FV Preussen Eberswalde is a German association football club from Eberswalde, Brandenburg, northeast of Berlin.

==History==

Logo of FV Motor Eberswalde until May 2011.

The club was founded on 1 July 1909 as FC Preussen Eberswalde (FC Prussia Eberswalde) and steadily improved in the period leading up to World War I advancing to play in the top local league. The club nearly collapsed during the war but resumed play in 1920 and soon returned to its previous good form going through the 1922–23 season with only a single loss and advancing to the country's second highest play class.

After the rise to power of the Nazis in 1933 German football was re-structured and Prussia kept its place playing in the second tier Oberliga. In 1936 the team slipped back to local city league competition and after the outbreak of World War II played progressively fewer games. In 1943–44 Prussia briefly partnered with longtime local rival Eberswalde SV 1912 (originally FC Britannia) as a combined wartime side or Kriegspielgemainschaft. At war's end occupying Allied authorities banned most organizations in Germany including sports and football clubs. The two wartime partners emerged in 1946 as ZSG (Zentralen Sportgemeinschaft) Eberswalde-Nord and ZSG Eberswalde-Süd, respectively.
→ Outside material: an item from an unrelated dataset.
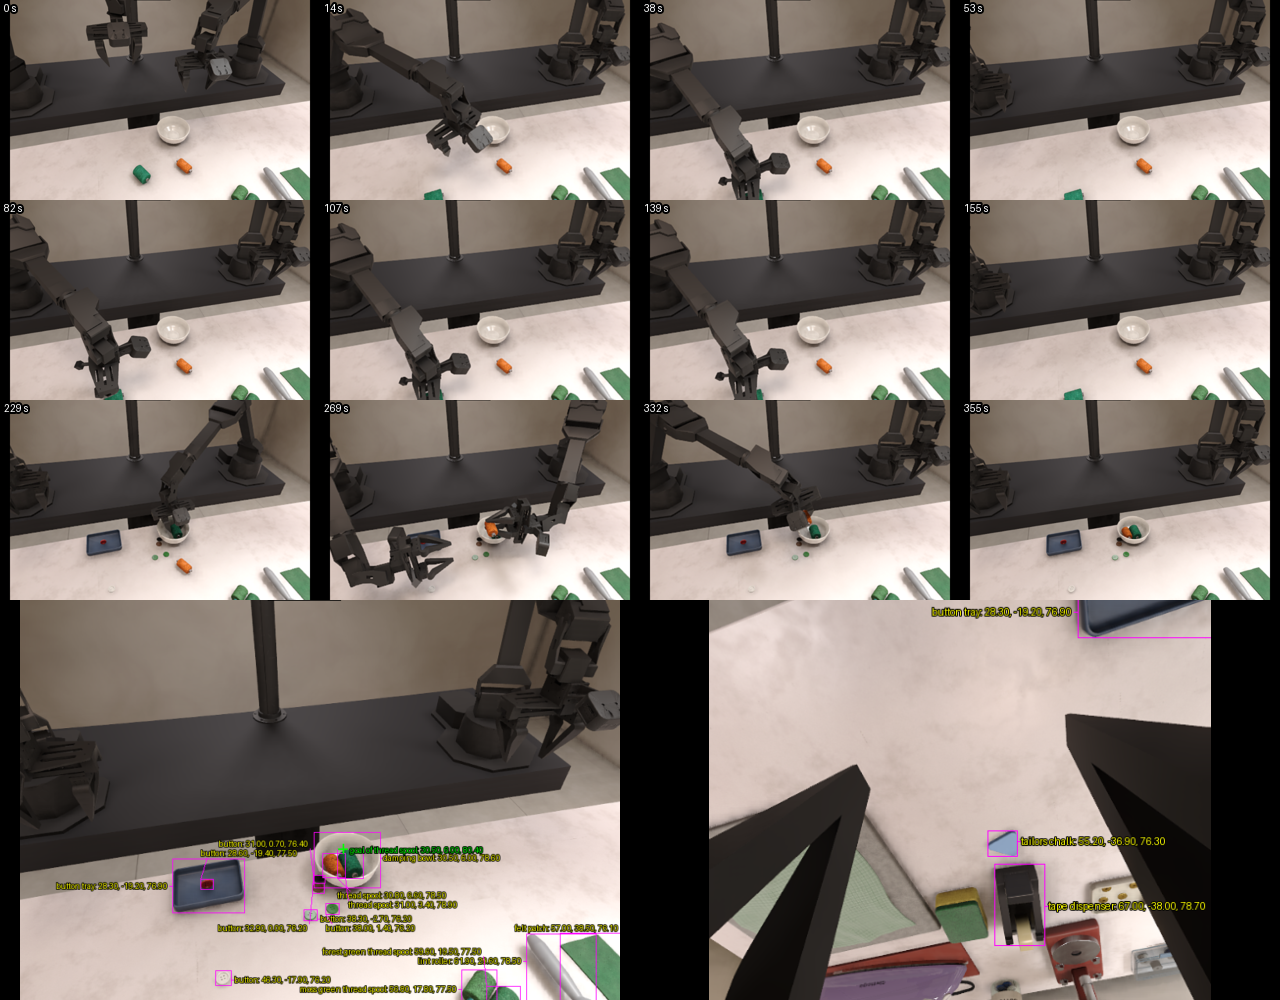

Eberswald was located in the Soviet zone of occupation which would soon become East Germany and football leagues separate from those in the western half of the country would emerge. As was common in the east, the club would undergo a number of name changes playing first in 1948 as ZSG Eintracht Eberswalde, as BSG (Betriebssportgemeinschaft) Stahl Eberswalde in 1950 and finally as BSG Motor Eberswalde beginning in 1952. A re-organization of the league structure that year meant that the club would no longer have to regularly face strong teams from Potsdam and Lausitz in their division and they capitalized by taking district titles in 1955 and 1956. They were not able, however, to make it through the subsequent playoff rounds into the second division DDR-Liga.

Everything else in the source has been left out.